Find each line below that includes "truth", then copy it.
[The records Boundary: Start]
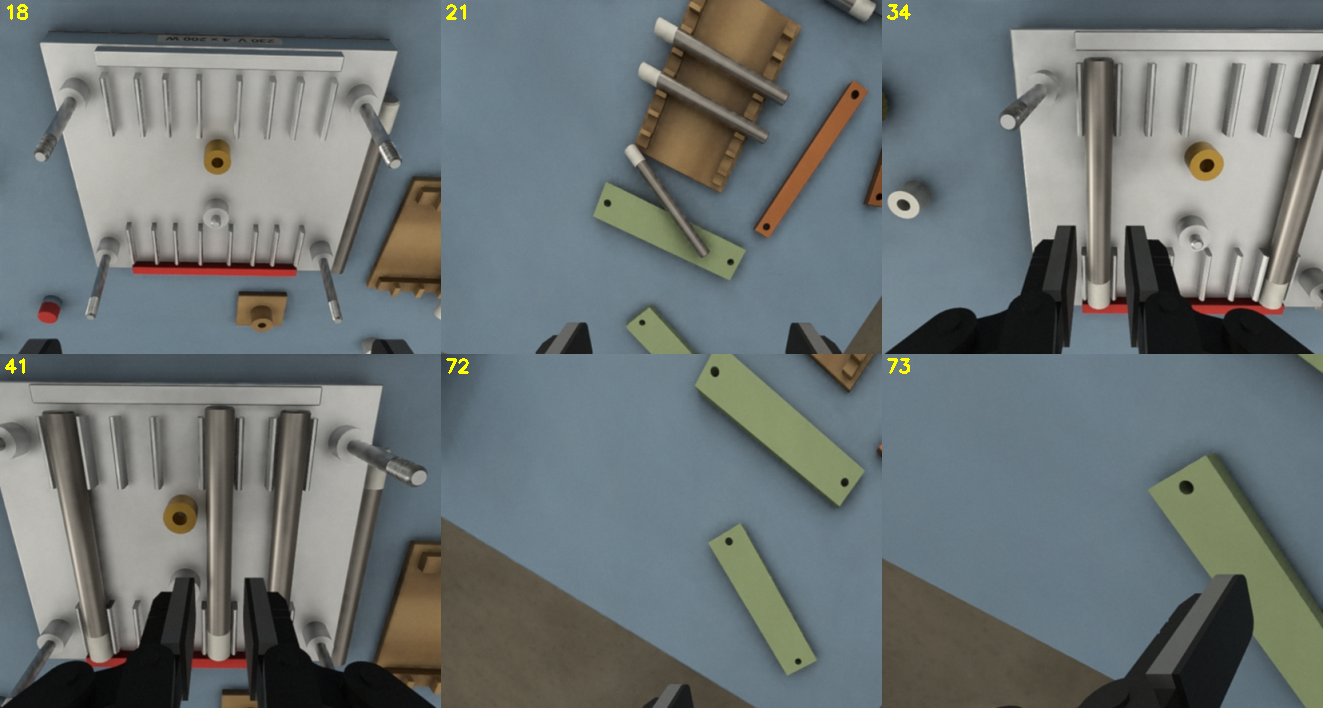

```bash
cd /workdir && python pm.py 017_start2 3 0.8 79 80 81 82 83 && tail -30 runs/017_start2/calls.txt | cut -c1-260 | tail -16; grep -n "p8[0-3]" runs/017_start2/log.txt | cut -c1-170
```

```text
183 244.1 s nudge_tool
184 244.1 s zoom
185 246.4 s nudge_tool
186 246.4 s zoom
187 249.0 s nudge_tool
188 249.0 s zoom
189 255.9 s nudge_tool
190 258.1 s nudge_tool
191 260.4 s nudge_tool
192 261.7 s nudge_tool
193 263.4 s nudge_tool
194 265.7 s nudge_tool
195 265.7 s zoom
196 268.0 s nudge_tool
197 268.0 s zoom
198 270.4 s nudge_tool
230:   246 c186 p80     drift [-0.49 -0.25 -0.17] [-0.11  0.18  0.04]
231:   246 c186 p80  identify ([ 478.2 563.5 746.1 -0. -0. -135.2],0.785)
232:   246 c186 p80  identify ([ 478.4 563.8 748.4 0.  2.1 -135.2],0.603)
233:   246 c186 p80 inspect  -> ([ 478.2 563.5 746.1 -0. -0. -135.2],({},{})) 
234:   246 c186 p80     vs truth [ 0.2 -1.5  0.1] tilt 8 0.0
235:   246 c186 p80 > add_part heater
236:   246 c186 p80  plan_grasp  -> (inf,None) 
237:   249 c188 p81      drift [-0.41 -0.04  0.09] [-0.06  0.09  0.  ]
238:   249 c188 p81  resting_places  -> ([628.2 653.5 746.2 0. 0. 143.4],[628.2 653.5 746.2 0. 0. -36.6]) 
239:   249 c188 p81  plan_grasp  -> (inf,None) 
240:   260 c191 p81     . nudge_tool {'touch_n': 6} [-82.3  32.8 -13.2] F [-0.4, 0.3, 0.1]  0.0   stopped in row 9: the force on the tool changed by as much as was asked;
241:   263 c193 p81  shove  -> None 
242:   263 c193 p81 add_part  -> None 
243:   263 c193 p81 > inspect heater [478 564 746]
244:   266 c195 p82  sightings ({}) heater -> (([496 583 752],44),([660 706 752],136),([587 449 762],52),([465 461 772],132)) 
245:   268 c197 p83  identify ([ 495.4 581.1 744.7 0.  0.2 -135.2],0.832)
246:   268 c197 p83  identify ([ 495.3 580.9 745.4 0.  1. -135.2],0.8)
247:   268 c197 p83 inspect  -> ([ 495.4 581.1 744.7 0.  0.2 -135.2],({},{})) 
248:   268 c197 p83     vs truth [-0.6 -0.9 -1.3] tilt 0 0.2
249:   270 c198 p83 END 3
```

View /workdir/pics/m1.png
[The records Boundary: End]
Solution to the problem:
234:   246 c186 p80     vs truth [ 0.2 -1.5  0.1] tilt 8 0.0
248:   268 c197 p83     vs truth [-0.6 -0.9 -1.3] tilt 0 0.2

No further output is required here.